Pembangunan pondasi jalan dan jembatan untuk menyangga pelabuhan juga akan menutup akses pengairan pada beberapa hektar lahan sekitarnya. Di samping itu, adanya penerangan lampu jalan diperkirakan akan meningkatkan serangan hama. Terutama hama pengerek batang. “Bisa dibayangkan, bagaimana besarnya ancaman di sektor pertanian bila pelabuhan itu jadi dibangun,” imbuhnya.

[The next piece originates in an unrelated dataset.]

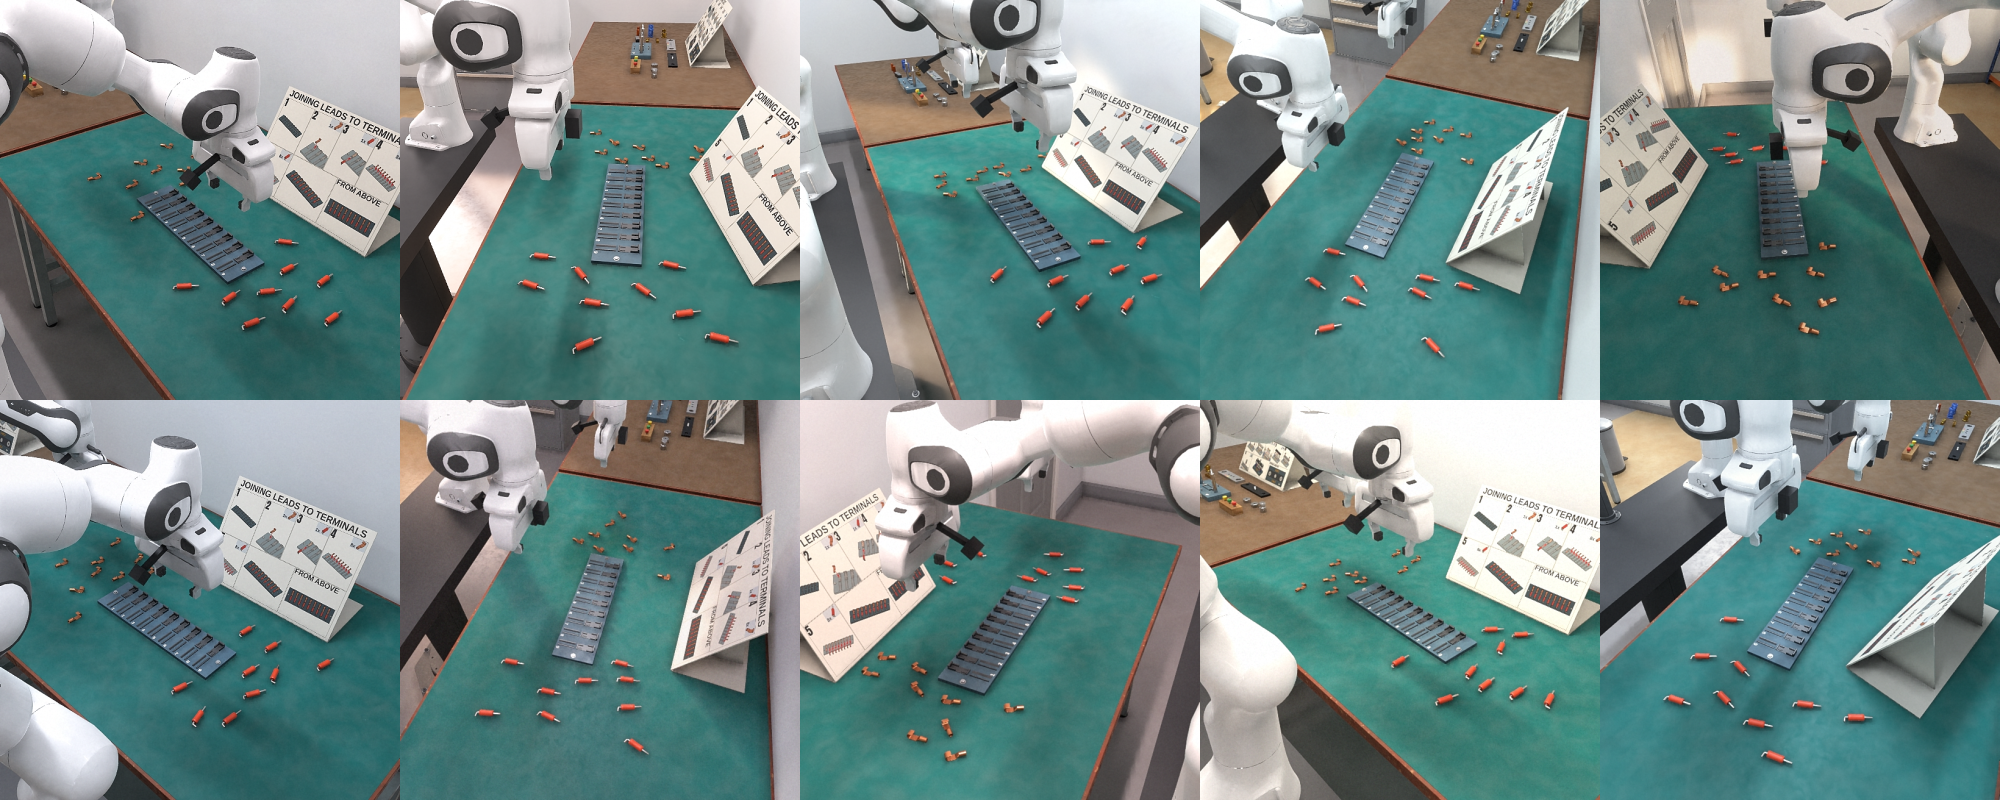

Sementara itu, analis Institute for Development of Economics and Finance (Indef), Enny Sri Hartati, meminta pemerintah bersikap konsisten terhadap Rencana Umum Tata Ruang dan Wilayah (RTRW) supaya tidak saling tumpang tindih. “Pelabuhan di Cilamaya akan mengganggu potensi minyak, itu yang seharusnya dikoordinasikan jauh-jauh hari. Sektor energi di Cilamaya ini sangat menopang industri, dan sektor industri tentunya tidak boleh mematikan sektor itu. Itu akibat ego sektoral yang harus dijauhkan untuk ke depan," ujarnya.
Menurut Enny, ekplorasi migas di Cilamaya, selama ini memberikan devisa bagi negara hingga sebesar Rp 20 Triliyun per tahun. Jika Pelabuhan Cilamaya dipaksakan, maka negara merugi Rp 900 triliyun karena hilangnya aset nasional, ditambah kehilangan potensi pendapatan negara.
Desakan serupa juga disampaikan Pengamat Ekonomi dan Kebijakan Publik, Ichsanoddin Noorsy. “Dalam proyek pembangunan pelabuhan Cilamaya ini, pemerintah tidak mencermati kajian awal Analisis Dampak Lingkungan (Amdal). Misalnya posisi pelabuhan yang kurang tepat karena kedalaman laut yang kurang mendukung. Sekarang timbul persoalan lain mengenai masalah produksi minyak di lokasi,” katanya.
Jika dipaksakan, maka bakal berbenturan dengan kepentingan nasional yang sangat vital. Solusinya, pelabuhan Cilamaya dipindah ke lokasi yang tidak menganggu sektor. Alternatifnya, dipindahkan ke Jawa Tengah.